この新たなデータは、ETF業界にとっては朗報だが、ミューチュアル・ファンドしか提供していない投資信託会社にとっては悪いニュースだと、モーニングスターは述べている。調査リポートには、以下のような記述がある。
「2021年末の時点で、ETFは資産総額の21%を占めるにすぎないが、正味の流入超過分のうち49%を引き寄せている。このままのペースで行けば、ETFがグローバルな正味の流入超過分のうち過半数を占める日も遠くないとみられる」
言い換えるなら、投資の選択肢としてETFを提供していない投資信託会社は、投資家のカネを集める競争において不利な立場に置かれるおそれがあるということだ。投資会社にとって、ETFは急速に、絶対に欠かせない投資商品となりつつある。

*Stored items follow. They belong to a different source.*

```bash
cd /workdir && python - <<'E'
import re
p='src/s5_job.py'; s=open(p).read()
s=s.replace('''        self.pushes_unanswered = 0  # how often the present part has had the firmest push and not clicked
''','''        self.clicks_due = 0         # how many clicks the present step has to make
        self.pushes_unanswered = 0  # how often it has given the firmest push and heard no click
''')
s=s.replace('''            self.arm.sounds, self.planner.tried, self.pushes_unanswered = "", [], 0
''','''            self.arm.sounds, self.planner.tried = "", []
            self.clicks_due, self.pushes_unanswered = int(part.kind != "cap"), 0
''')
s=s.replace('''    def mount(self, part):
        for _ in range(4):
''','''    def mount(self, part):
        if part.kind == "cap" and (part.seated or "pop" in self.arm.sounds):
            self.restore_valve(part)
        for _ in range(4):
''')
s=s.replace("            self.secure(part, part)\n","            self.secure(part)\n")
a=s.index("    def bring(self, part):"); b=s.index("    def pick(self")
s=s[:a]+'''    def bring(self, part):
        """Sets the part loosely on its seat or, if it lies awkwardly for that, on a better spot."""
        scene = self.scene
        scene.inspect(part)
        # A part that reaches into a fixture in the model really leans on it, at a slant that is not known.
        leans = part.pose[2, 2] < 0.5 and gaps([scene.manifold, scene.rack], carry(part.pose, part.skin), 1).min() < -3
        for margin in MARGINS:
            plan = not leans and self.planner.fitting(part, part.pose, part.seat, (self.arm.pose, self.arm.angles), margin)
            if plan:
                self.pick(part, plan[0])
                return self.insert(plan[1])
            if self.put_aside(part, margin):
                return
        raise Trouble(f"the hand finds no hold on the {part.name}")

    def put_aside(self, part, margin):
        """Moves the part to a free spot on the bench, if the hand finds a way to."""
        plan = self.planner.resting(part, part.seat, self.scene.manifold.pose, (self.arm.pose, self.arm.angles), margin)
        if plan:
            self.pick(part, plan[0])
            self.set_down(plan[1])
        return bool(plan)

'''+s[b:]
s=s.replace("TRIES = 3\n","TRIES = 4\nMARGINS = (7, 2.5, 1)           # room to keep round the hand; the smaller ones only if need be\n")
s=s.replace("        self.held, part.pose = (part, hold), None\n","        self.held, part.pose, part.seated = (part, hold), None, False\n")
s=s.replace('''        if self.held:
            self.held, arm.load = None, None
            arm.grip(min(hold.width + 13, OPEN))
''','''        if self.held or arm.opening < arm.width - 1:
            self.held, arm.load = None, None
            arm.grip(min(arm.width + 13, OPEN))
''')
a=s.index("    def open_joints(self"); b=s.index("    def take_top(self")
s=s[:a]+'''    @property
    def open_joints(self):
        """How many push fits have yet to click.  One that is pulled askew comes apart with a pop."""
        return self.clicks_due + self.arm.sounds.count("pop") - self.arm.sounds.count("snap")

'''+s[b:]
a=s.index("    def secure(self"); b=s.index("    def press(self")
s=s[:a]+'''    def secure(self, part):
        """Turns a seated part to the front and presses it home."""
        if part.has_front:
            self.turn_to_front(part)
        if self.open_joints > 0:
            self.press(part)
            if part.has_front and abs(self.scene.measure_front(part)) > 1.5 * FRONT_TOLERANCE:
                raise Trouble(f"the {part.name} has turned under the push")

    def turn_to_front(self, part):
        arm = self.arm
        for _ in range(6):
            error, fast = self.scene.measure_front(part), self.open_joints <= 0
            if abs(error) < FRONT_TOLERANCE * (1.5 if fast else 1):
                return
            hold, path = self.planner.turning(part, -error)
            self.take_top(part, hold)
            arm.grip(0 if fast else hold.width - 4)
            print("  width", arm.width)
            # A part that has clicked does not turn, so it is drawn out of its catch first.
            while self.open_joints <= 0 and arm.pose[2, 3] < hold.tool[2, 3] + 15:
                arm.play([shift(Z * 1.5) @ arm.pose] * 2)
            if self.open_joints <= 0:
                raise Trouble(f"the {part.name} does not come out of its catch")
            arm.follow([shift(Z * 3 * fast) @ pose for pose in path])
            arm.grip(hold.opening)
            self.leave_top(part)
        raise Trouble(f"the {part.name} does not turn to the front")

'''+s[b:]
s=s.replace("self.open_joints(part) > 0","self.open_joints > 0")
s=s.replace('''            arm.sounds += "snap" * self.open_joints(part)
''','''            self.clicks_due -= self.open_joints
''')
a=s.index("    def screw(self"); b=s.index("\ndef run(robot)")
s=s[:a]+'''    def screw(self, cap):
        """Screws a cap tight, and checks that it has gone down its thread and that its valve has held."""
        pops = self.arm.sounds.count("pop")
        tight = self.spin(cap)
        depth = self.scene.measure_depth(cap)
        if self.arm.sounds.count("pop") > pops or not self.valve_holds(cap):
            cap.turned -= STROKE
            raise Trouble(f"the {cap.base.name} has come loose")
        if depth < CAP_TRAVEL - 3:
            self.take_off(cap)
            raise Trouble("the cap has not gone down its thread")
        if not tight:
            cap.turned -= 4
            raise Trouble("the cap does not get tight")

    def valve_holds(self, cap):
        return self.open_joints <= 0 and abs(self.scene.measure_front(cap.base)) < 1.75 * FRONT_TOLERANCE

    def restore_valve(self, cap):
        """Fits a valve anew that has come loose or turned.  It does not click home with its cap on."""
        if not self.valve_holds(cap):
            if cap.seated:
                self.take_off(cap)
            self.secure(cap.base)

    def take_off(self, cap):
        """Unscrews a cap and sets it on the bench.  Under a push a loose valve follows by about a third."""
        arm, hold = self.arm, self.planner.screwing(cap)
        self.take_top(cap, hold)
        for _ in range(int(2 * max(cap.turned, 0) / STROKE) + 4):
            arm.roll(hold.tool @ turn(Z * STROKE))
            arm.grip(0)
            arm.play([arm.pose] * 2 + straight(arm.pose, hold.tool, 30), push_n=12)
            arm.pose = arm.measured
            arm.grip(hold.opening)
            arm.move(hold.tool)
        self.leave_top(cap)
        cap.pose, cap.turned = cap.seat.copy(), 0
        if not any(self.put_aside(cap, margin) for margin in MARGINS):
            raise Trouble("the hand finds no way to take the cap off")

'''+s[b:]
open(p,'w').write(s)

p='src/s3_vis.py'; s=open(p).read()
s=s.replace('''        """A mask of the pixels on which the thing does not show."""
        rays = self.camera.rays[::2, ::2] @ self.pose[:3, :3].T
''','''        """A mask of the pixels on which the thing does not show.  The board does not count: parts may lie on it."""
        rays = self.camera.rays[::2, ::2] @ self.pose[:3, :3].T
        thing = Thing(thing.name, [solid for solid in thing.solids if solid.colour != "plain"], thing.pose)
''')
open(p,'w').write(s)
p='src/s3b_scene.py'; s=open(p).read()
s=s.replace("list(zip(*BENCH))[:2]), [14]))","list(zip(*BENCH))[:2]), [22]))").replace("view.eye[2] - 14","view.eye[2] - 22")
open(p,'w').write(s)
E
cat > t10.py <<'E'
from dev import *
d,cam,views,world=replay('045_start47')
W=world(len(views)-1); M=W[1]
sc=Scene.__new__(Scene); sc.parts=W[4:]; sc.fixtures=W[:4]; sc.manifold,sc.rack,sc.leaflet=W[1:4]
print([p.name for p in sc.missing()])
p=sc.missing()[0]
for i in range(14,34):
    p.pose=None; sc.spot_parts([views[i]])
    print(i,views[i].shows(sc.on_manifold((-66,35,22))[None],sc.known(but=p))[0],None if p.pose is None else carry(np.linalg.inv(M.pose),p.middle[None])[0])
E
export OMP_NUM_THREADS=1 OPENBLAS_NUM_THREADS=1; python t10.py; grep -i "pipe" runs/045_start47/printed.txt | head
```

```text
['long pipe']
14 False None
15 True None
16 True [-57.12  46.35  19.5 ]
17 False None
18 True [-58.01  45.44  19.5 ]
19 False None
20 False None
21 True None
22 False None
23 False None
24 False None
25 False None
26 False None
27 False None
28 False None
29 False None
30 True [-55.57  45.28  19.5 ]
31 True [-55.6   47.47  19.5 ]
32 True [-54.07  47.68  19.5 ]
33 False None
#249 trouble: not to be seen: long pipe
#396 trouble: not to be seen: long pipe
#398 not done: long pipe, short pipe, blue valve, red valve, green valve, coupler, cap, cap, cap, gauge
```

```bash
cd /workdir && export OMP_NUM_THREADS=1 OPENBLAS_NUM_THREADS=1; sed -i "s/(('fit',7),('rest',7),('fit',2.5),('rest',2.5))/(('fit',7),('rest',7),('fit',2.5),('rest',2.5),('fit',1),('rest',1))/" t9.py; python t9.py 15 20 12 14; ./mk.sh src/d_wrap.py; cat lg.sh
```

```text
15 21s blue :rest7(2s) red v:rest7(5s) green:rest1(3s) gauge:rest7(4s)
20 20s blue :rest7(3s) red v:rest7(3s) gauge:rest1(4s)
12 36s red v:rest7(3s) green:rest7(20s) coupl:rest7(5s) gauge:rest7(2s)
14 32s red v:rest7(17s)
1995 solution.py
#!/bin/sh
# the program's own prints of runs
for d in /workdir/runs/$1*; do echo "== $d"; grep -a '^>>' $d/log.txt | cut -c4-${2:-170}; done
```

モーニングスターの調査結果は、米投資信託協会(ICI)のデータと同時期に発表されたものだ。ICIによると、2021年の1年間に、米国の投資家が、米国株に投資するミューチュアル・ファンドから引き上げた資金の総額は4400億ドルに達したという。前年の2020年には、これをさらに上回る6460億ドルが米国株のミューチュアル・ファンドから流出しており、2年連続の大幅な流出超となった。
これは、前段で触れたモーニングスターのデータとも合致する結果だ。米国人たちが、従来型のミューチュアル・ファンドに見切りをつけ、ETFに流れている傾向を示している。
とはいえ、米国人がファンド投資をあきらめたわけではない。ETFとミューチュアル・ファンドの両方に関して、全世界の資金流入に占めるシェアが最も高いのは米国で、その額は実に1兆2000億ドルに達することが、モーニングスターの調査で判明している。一方、第2位にランク入りした欧州への流入額は、その半分以下である4850億ドルにすぎない。
このデータは、ウォール街が、顧客のニーズに合わせてたゆまぬ革新と変化を続けていることを示すものでもある。言い換えれば、金融業界でも他の世界と同様に、「変化」だけが不変の要素だということだ。